The movie touches on how materialism and commercialism has brought society to it's knees, and how the majority of people forced to suppress there more primal emotions are left feeling dead and forgotten. Erased by apathy the only way they can fill there empty lives is with consumerism and materialism. Man needs to tear down the cage of modernization that he has built for himself, that is Dirden's philosophy, but does "Jack" agree? And what happens when someone that "Jack" genuinely cares about becomes a threat in Tyler's eyes. Than what happens to "Jack"'s priorities.
Review by Walter Frith (posted on 9-Jun-2007) 'Fight Club' tells
the story of urban paranoia in perhaps the best way I've seen since
Martin Scorsese's 'Taxi Driver' in 1976. The film tries every possible
way to shock the audience with dread, visual excrement, free flowing
ideas and morbid theories and a protagonist whose very existence is so
far beyond pathetic, that it seems not of this world. The movie is a
product of director David Fincher, a man whose films are so ugly, they
often miss the real point they're trying to make.
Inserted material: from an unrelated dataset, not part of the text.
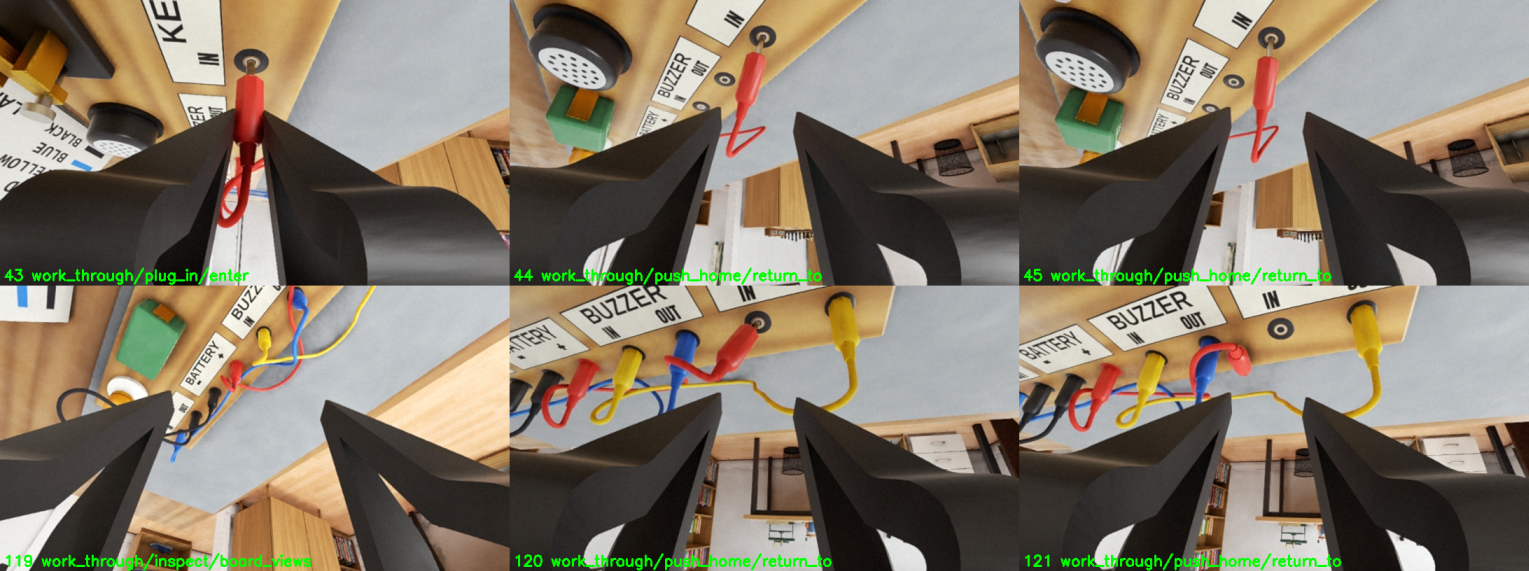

Fincher has been a
music video director and cuts his motion pictures rapidly with visual
tricks and plays with his film a bit too much in the cutting room.
'Alien 3' was Fincher's first real notice and it received mostly
negative reviews. His hugely commercial 'Seven' in 1995 had its high
points and low points and came across as a cult like version of 'The
Silence of the Lambs' with Kevin Spacey being the only stand out member
of the cast. 'The Game' with Michael Douglas and Sean Penn in 1997 was
like touring a broken down fun house and now Fincher has released his
most controversial film to date with 'Fight Club'. You simply can't say
enough good things about Edward Norton. His enormous talent as an actor
is matched only by the fact that he chooses his films carefully and
makes the most of his characterizations. His next move should be to act
alongside a Newman, a Duvall or a Hoffman the way Tom Cruise has
because since Tom Cruise has held his own with those actors, imagine
what Norton could do! In 'Fight Club' he is Jack, our narrator and
friend who works for a major car manufacturer and hates his job, his
boss and his surroundings. On a business flight one night he meets
Tyler Durden (Brad Pitt), a soap manufacturer and salesman who
befriends Norton and we later see a strange twist in their relationship
that plays with Norton's mind better than most psychological thrillers
of its type. After Jack's condo is terrorized by a bombing, Tyler puts
him up at his place and the two of them form a strange group of other
angry, young to middle aged men who have similar lives and call it
"fight club". It's an organization of counter culture where unorthodox,
bare fisted fights occur and anything goes in the manly art of self
defense. Others gather around as two selected members of the group
fight and they have very strict rules about the sacred order of the
club. Jack also has many problems. His lack of friends forces him sub
consciously to attend support groups where people suffer from many
diseases and disorders. One is for a group of men with testicular
cancer and Jack becomes involved with Robert Paulson (Meat Loaf), a man
who later becomes a member of the club. Jack also meets Marla Singer, a
woman with no life who lives in poverty, smokes herself in a way that
may lead to an early grave and she has no direction in her life. "Fight
club" eventually makes its way into many major cities around the United
States and borders on becoming a terrorist organization striking at the
very heart of commerce and financial viability. Fincher makes the most
of his wide screen presentation and uses the ratio very well in
structuring his film technically that bends and stretches the limits of
the human mind and shows just how much of an emery it can become in
each of us. 'Fight Club' may seem a bit lengthy but it does sit well as
it never seems repetitive and always has a few goodies up its sleeve.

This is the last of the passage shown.